‘Ravenscroft?’ said Poirot.
‘Yes, yes, General Ravenscroft agreed to arrange for her to go back to England and again undergo medical treatment. Is that what you wanted to know?’
‘Yes,’ said Poirot, ‘that is what I have partly heard already, but mainly I may say, by hearsay, which is not dependable. What I want to ask you was, this was a case concerned with identical twins. What about the other twin? Margaret Preston-Grey. Afterwards the wife of General Ravenscroft. Was she likely to be affected by the same malady?’
‘There was never any medical case about her. She was perfectly sane. My father was interested, visited her once or twice and talked to her because he had so often seen cases of almost identical illnesses or mental disturbances happen between identical twins who hadz started life very devoted to each other.’
‘Only started life, you said?’
‘Yes. On certain occasions a state of animosity can arise between identical twins. It follows on a first keen protective love one for the other, but it can degenerate into something which is nearer hatred, if there is some emotional strain that could trigger it off or could arouse it, or any emotional crisis to account for animosity arising between two sisters.
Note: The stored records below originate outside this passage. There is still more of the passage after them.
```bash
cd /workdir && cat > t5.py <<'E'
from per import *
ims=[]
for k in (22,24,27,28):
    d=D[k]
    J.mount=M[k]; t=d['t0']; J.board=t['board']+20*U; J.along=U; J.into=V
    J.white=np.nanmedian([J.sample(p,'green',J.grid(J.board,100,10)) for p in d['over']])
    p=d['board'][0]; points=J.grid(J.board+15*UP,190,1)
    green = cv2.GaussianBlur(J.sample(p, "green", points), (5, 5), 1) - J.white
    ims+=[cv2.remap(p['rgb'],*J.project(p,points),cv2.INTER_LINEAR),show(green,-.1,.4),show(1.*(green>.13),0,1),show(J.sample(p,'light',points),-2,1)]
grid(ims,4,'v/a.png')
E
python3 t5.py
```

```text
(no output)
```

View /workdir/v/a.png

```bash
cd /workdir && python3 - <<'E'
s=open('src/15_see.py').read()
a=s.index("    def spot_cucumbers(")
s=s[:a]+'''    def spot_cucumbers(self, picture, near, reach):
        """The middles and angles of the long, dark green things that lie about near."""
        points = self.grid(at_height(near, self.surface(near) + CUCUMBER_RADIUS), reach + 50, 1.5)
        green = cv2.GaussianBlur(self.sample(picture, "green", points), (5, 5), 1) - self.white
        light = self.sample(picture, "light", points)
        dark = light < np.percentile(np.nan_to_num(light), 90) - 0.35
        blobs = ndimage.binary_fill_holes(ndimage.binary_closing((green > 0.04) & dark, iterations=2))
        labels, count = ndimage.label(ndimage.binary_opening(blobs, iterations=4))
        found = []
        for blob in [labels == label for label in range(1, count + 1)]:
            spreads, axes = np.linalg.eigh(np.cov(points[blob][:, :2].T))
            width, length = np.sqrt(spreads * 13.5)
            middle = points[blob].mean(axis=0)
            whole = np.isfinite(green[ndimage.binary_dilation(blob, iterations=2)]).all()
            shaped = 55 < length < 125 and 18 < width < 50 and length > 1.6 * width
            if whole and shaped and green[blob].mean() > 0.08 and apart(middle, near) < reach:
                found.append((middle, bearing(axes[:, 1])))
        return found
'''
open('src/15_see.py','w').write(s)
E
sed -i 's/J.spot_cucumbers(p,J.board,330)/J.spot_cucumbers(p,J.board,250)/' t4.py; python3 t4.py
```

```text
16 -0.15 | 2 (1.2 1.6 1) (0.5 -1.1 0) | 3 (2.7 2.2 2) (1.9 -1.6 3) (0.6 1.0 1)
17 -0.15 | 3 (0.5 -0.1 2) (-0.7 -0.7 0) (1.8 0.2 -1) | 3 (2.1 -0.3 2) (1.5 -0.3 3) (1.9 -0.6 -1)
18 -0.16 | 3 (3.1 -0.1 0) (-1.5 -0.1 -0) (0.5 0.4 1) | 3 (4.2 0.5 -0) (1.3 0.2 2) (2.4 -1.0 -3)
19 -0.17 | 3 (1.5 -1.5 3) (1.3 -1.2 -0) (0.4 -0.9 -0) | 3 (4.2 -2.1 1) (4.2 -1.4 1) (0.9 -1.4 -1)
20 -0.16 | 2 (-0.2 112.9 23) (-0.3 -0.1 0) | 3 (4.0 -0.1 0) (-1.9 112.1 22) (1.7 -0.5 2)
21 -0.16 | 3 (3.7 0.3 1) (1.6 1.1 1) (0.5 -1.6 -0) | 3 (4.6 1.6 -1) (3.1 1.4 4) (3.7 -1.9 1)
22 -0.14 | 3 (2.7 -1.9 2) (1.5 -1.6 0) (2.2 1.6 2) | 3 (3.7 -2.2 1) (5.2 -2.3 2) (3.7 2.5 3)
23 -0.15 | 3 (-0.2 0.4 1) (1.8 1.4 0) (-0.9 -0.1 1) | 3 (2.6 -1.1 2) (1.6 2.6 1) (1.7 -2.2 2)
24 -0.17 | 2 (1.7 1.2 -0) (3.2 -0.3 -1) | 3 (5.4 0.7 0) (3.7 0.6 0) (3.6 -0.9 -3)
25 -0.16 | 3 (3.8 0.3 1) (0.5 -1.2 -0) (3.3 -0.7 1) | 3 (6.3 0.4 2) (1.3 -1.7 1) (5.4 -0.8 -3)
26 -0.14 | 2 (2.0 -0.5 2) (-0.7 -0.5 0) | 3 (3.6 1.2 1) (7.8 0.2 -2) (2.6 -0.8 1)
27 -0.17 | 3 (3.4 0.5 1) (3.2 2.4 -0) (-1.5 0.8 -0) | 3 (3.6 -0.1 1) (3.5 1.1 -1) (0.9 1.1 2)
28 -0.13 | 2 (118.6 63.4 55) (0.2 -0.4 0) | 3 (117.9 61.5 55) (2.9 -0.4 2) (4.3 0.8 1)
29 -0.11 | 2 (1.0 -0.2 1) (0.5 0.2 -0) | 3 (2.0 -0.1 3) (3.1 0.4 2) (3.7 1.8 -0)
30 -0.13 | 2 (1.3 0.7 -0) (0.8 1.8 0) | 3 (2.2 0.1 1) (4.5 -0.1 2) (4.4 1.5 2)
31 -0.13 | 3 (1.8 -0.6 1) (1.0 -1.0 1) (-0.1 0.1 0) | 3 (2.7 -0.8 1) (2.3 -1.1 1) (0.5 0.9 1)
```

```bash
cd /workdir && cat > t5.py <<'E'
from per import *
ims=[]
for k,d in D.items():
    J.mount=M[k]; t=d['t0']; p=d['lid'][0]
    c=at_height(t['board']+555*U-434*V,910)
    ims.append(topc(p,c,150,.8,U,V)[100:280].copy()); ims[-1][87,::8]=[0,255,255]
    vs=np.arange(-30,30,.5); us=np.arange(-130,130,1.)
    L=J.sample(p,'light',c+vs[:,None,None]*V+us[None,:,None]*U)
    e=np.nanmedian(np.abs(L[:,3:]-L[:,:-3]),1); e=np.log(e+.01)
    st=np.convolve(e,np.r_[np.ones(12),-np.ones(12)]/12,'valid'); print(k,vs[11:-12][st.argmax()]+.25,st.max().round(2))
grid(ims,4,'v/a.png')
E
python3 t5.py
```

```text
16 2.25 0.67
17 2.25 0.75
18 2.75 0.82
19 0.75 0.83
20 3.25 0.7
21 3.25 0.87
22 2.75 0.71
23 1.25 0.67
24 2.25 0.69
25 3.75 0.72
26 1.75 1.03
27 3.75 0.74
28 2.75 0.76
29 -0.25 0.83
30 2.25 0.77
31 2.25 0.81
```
‘I think there might have been that here. General Ravenscroft as a young subaltern or captain or whatever he was, fell deeply in love, I think, with Dorothea Preston-Grey, who was a very beautiful girl. Actually the more beautiful of the two – she also fell in love with him. They were not officially engaged, but General Ravenscroft transferred his affections fairly soon to the other sister, Margaret. Or Molly as she was called. He fell in love with her, and asked her to marry him. She returned his affection and they were married as soon as it became feasible in his career. My father had no doubt that the other twin, Dolly, was bitterly jealous of her sister’s marriage and that she continued to be in love with Alistair Ravenscroft and to resent his marriage. However, she got over it all, married another man in due course – a thoroughly happy marriage, it seemed, and later she used frequently to go to visit the Ravenscrofts, not only on that one occasion in Malaya, but later when they were in another station abroad and after they returned home. She was by that time apparently cured again, was no longer in any kind of mental dejection and lived with a very reliable nurse companion and staff of servants. I believe, or so my father had always told me, that Lady Ravenscroft, Molly, remained very devoted to her sister. She felt very protective towards her and loved her dearly. She wanted often, I think, to see more of her than she did, but General Ravenscroft was not so keen on her doing so. I think it possible that the slightly unbalanced Dolly – Mrs Jarrow – continued to feel a very strong attachment to General Ravenscroft, which I think may have been embarrassing and difficult for him, though I believe that his wife was quite convinced that her sister had got over any feelings of jealousy or anger.’
‘I understand Mrs Jarrow was staying with the Ravenscrofts about three weeks or so before the tragedy of their suicide happened.’
‘Yes, that was quite true. Her own tragic death happened then. She was quite frequently a sleep-walker. She went out one night walking in her sleep and had an accident, falling down a portion of the cliff to which a pathway which had been discarded appeared to lead. She was found the next day and I believe died in hospital without recovering consciousness. Her sister Molly was extremely upset and bitterly unhappy about this, but I would like to say, which you probably want to know, I do not think that this can in any way be held responsible for the subsequent suicide of the married couple who were living so happily together. Grief for a sister’s or a sister-in-law’s death would hardly lead you to commit suicide. Certainly not to a double suicide.’
‘Unless, perhaps,’ said Hercule Poirot, ‘Margaret Ravenscroft had been responsible for her sister’s death.’
‘Good heavens!’ said Dr Willoughby – ‘surely you are not suggesting –’
‘That it was Margaret who followed her sleepwalking sister, and that it was Margaret’s hand that was stretched out to push Dorothea over the cliff edge?’
‘I refuse absolutely,’ said Dr Willoughby, ‘to accept any such idea.’
‘With people,’ said Hercule Poirot, ‘one never knows.’
Chapter 15
Eugene and Rosentelle, Hair Stylists and Beauticians
Mrs Oliver looked at Cheltenham with approval. As it happened, she had never been to Cheltenham before. How nice, said Mrs Oliver to herself, to see some houses that are really like houses, proper houses.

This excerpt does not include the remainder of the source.